Pros & Cons of 4-20 mA Loops
Pros
- The 4-20 mA current loop is the dominant standard in many industries.
- It is the simplest option to connect and configure.
- It uses less wiring and connections than other signals, greatly reducing initial setup costs.
- Better for traveling long distances, as current does not degrade over long connections like voltage.
- It is less sensitive to background electrical noise.
- Since 4 mA is equal to 0% output, it is incredibly simple to detect a fault in the system.
Cons
- Current loops can only transmit one particular process signal.
- Multiple loops must be created in situations where there are numerous process variables that require transmission. Running so much wire could lead to problems with ground loops if independent loops are not properly isolated.
- These isolation requirements become exponentially more complicated as the number of loops increases.
Summary:
Sensors provide an output voltage whose value represents the physical parameter being measured. (For example, a thermocouple is a type of sensor which provides a very low-level output voltage that is proportional to its ambient temperature.)
The transmitter amplifi es and conditions the sensor’s output, and then converts this voltage to a proportional 4-20mA dc-current that circulates within the closed series-loop.
The receiver/monitor, normally a subsection of a panel meter or data acquisition system, converts the 4-20mA current back into a voltage which can be further processed and/or displayed.
The loop power-supply generally provides all operating power to the transmitter and receiver, and any other loop components that require a well regulated dc voltage.
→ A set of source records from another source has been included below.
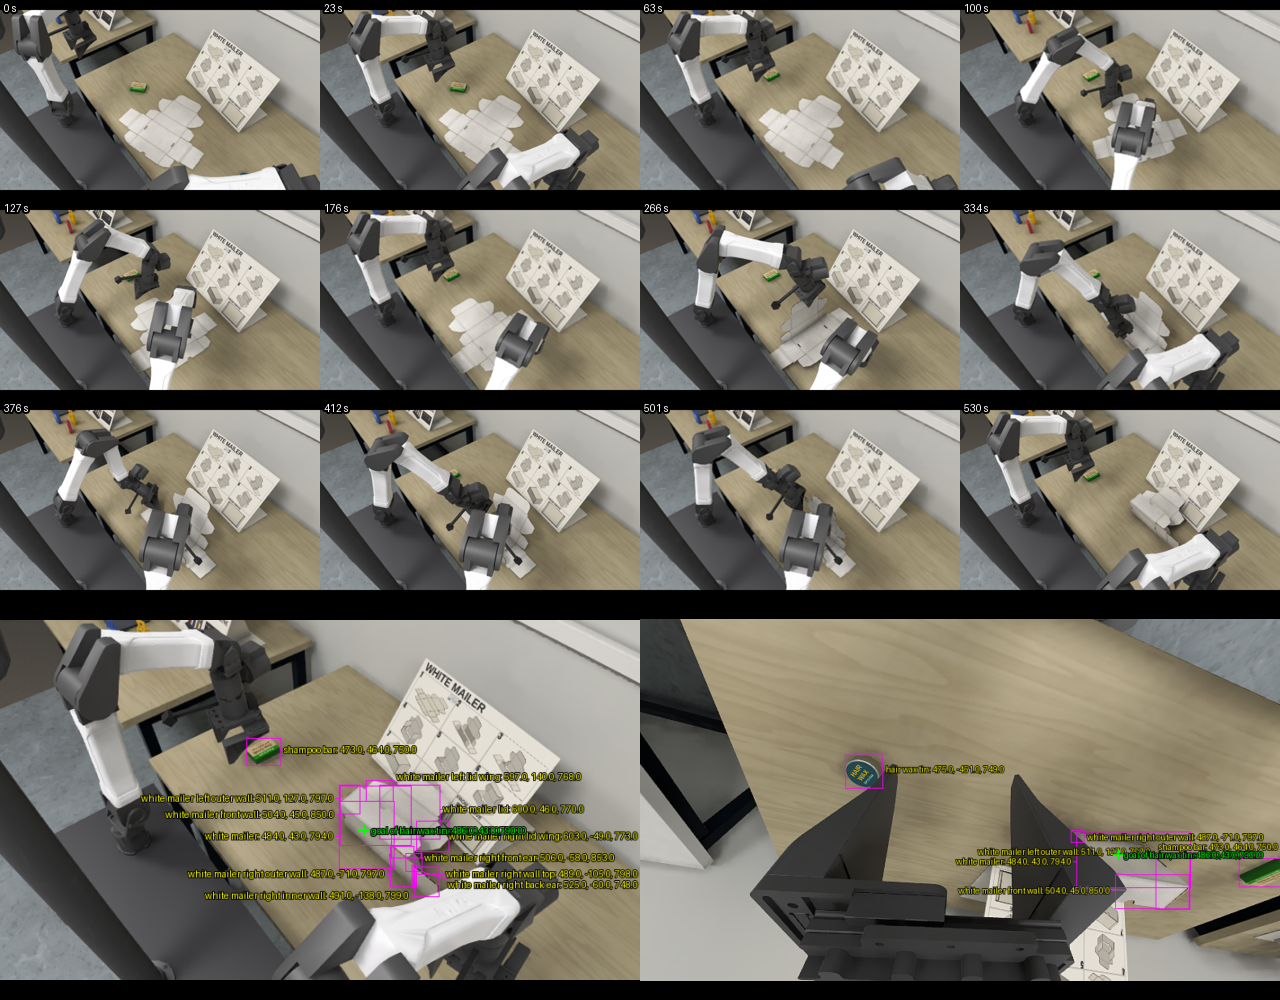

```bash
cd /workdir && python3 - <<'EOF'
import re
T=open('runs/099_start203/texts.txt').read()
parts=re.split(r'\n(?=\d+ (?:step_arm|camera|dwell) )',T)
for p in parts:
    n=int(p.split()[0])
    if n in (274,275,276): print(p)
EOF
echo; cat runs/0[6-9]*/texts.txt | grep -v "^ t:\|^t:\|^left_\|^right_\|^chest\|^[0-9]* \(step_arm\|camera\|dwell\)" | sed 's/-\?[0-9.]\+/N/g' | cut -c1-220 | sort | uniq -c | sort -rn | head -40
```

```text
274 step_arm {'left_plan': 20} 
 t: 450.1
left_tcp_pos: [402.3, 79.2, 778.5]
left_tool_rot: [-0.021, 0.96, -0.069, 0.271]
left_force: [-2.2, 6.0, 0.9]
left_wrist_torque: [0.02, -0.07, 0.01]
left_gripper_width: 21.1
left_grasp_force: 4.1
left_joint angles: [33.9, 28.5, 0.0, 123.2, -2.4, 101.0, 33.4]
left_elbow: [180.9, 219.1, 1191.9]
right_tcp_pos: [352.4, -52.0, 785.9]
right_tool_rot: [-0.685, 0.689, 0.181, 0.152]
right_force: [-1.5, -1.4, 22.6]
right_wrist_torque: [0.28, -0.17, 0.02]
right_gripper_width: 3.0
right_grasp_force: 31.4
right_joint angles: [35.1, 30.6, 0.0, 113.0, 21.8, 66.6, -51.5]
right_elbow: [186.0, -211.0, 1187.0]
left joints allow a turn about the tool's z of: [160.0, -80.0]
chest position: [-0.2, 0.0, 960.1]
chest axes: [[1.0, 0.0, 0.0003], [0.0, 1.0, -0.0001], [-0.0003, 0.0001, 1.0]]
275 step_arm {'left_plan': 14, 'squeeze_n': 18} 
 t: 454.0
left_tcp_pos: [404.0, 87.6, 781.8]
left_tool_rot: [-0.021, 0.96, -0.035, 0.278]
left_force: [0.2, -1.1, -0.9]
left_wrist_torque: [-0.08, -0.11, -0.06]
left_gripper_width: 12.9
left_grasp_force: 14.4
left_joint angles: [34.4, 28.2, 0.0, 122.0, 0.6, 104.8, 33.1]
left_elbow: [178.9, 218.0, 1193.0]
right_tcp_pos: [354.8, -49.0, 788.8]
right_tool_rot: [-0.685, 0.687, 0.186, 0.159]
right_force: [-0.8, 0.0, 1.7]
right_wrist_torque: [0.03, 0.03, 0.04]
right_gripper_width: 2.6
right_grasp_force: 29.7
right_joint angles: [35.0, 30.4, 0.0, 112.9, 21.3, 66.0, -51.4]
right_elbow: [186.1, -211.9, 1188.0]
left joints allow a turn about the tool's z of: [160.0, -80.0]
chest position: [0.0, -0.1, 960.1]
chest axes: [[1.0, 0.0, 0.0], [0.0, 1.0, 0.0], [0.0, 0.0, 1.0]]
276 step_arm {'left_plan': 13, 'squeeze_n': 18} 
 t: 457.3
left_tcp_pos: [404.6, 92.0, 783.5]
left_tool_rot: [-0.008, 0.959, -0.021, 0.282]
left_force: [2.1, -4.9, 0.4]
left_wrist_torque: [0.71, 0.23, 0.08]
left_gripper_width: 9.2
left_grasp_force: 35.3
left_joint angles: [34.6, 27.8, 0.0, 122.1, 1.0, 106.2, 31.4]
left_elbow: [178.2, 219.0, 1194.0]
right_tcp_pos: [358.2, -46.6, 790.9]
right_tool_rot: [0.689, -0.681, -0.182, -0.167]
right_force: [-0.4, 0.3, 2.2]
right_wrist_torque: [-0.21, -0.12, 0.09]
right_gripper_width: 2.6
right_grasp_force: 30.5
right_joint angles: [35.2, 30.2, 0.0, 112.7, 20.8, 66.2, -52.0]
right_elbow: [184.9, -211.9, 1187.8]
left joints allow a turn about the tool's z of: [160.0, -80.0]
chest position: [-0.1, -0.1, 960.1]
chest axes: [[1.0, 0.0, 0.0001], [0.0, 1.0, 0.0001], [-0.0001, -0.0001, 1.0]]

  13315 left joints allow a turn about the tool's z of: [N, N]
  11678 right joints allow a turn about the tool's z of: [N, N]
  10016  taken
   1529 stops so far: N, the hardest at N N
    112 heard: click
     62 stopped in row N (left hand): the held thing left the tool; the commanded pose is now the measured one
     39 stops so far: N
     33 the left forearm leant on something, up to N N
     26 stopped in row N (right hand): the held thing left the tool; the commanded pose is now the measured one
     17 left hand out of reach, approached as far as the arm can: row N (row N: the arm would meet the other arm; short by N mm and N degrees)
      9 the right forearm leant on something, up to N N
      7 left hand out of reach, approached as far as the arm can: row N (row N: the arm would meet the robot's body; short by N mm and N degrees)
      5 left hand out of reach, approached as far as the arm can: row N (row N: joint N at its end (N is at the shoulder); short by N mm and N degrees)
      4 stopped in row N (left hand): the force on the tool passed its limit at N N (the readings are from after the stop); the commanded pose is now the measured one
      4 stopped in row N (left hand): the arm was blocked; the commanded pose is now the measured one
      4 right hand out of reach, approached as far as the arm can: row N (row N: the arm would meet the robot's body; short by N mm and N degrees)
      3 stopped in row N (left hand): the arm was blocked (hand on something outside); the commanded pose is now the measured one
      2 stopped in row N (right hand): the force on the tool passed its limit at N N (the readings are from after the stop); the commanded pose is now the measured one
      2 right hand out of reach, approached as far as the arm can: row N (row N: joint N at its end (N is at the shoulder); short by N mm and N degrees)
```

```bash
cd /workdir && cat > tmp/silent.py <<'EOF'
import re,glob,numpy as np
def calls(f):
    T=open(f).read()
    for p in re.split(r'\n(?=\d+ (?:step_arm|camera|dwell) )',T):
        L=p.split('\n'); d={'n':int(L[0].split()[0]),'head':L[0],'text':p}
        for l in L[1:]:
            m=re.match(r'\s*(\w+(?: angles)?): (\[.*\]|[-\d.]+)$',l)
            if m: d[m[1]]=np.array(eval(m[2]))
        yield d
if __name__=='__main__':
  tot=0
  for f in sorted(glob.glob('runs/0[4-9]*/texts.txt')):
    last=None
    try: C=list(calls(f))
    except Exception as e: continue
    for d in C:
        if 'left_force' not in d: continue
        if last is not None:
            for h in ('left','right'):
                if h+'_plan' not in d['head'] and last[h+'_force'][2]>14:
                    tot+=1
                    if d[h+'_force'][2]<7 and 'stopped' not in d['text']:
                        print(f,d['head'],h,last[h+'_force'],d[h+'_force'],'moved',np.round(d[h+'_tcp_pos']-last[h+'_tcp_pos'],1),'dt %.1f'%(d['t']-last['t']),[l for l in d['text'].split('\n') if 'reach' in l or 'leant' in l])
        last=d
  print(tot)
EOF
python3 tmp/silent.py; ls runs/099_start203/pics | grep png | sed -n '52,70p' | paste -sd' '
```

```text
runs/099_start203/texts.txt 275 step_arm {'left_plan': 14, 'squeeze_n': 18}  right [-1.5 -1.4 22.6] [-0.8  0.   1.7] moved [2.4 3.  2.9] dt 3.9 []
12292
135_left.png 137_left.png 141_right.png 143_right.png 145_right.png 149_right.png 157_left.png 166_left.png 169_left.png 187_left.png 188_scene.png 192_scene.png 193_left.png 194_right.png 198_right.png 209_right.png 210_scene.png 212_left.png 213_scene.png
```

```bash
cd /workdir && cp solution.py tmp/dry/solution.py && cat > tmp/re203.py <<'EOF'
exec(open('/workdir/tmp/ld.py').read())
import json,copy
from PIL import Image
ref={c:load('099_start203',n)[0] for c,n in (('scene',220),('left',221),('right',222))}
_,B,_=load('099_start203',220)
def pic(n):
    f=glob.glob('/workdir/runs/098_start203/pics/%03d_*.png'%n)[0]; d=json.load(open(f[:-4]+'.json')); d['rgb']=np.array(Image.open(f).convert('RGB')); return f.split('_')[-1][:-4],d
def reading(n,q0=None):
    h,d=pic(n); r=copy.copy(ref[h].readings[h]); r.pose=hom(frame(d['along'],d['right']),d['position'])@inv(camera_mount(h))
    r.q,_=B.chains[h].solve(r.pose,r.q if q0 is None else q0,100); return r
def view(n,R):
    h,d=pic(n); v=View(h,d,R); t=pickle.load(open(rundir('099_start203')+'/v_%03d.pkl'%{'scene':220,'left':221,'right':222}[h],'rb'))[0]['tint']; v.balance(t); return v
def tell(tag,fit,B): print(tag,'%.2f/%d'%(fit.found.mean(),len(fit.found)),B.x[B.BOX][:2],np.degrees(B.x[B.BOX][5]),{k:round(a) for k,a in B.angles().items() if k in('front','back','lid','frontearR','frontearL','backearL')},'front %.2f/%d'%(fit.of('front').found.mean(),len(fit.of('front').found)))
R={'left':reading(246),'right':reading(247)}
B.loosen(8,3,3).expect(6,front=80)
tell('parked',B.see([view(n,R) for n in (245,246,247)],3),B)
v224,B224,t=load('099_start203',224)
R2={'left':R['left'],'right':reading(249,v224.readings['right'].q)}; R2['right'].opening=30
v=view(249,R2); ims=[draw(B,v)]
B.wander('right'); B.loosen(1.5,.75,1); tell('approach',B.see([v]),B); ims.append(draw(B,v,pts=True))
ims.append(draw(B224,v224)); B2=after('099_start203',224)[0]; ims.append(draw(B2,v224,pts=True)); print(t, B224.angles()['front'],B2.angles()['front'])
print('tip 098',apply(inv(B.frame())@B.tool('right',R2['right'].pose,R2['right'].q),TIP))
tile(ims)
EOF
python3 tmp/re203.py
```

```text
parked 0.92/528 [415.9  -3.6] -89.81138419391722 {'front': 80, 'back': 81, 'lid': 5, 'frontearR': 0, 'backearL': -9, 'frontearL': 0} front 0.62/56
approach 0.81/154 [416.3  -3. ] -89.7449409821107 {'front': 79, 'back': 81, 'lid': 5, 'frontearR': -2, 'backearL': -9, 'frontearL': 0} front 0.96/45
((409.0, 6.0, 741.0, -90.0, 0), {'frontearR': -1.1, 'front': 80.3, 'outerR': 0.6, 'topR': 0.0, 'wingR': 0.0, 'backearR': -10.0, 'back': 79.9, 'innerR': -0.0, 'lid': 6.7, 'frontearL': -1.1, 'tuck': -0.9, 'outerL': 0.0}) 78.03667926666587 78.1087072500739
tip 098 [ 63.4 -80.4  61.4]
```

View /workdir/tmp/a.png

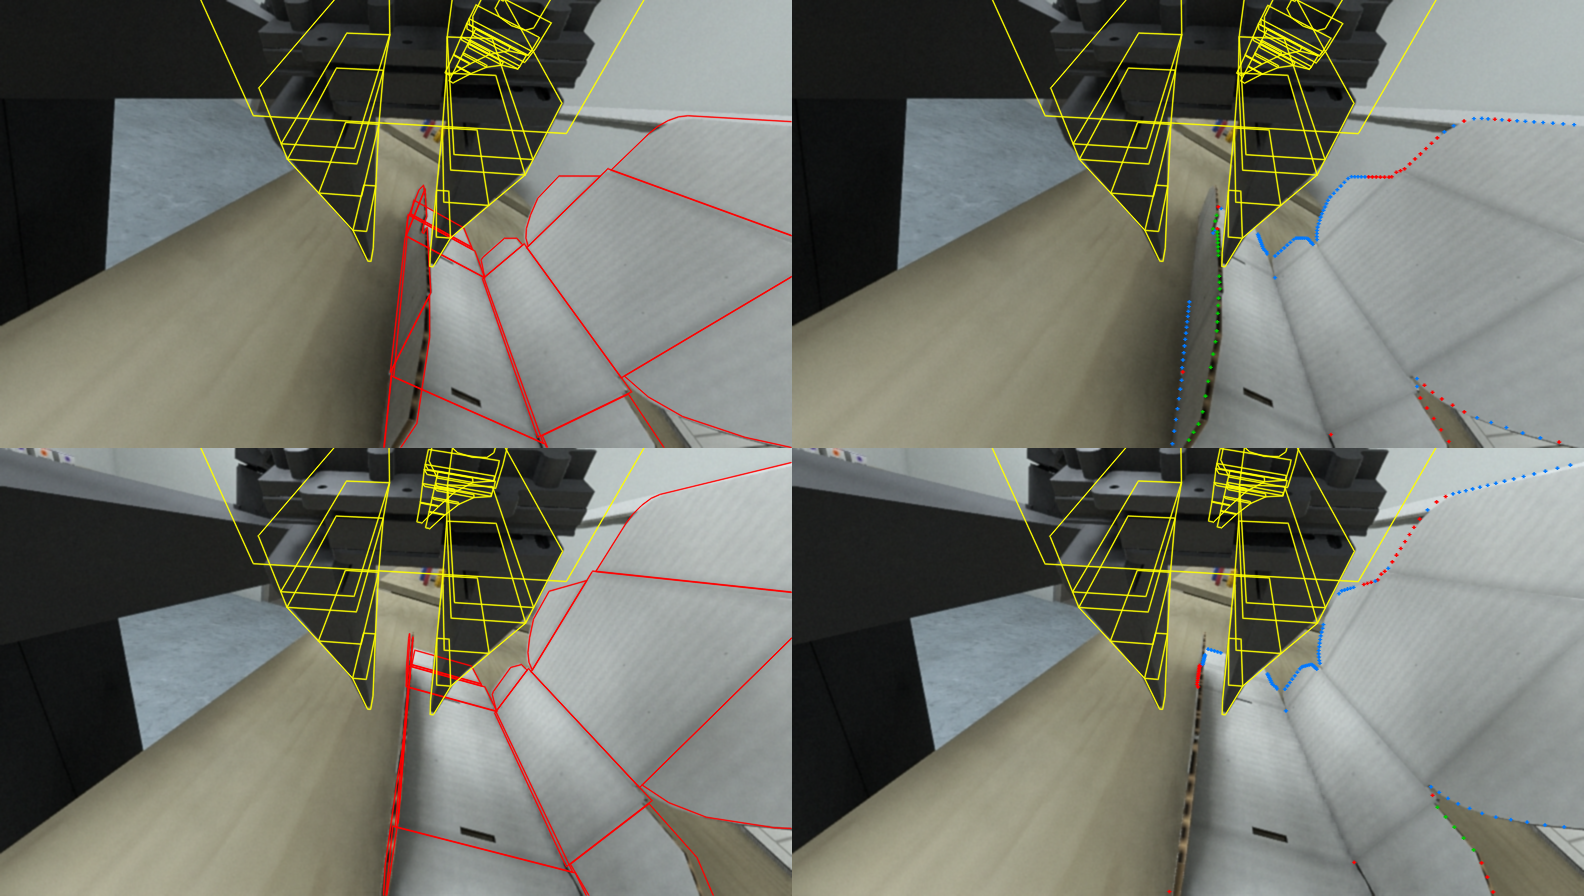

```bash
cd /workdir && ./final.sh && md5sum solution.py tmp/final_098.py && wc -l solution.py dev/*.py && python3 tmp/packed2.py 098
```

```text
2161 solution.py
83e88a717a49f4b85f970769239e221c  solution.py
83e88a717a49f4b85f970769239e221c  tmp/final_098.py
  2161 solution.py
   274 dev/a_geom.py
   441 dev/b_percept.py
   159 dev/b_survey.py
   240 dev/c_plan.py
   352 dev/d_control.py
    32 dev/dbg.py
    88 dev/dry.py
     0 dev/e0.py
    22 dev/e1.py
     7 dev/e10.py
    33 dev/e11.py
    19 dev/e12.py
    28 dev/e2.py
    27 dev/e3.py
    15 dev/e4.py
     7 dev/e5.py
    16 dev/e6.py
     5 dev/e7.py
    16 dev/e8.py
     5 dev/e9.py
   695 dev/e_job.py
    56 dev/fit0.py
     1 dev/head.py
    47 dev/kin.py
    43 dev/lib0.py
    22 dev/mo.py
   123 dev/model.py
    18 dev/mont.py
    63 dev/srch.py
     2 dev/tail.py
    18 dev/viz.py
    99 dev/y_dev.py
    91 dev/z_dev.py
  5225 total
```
In loop-powered applications, the power supply’s internal elements also furnish a path for closing the series loop.
+24V is still the most widely used power supply voltage in 4-20mA process monitoring (DCS/PLC) applications. This is due to the fact that +24V is also used to power many other instruments and electromechanical components commonly found in industrial environments. Lower supply voltages, such as +12V, are also popular since they are used in computer-based systems.
Loop Drops
One of a process monitor’s (DCS/PLC) most important specifi cations—be it a loop-powered or locally powered device—is the total resistance (or “burden”) it presents to the transmitter’s output driver.
Most transmitter’s data sheets specify the maximum loop resistance the transmitter can drive while still providing a full-scale 20mA output (the worst-case level with regards to loop burden).
Ohm’s Law states that the voltage drop developed across a current-carrying resistor can be found by multiplying the resistor’s value by the current passing through it. Stated in mathematical terms:
E = I x R
where E is the voltage drop in volts, I is the current through the resistor in amperes, and R is the resistor’s value in Ohms (the ‘Ω’ symbol is commonly used to represent Ohms).
The sum of the voltage drops around a series loop has to be equal to the supply voltage. For example, when a loop-powered application is powered from a 24V power source, the sum of all the voltage drops around the series loop has to also equal 24V.
Every component through which the 4-20mA loop current passes develops a maximum voltage drop equal to that component’s resistance multiplied by 0.020 Amperes (20mA). For example, referring to Figure 2 the system resistance yields a maximum loop drop of : 250Ω x 0.020A = 5.0V
Conclusion:
The 4-20 mA current loop is the prevailing process control signal in many industries. It is an ideal method of transferring process information because current does not change as it travels from transmitter to receiver.
It is also much simpler and cost effective. However, voltage drops and the number of process variables that need to be monitored can impact its cost and complexity.
By knowing these fundamentals you will be able to make more informed decisions about process control in your facility which could affect your bottom line.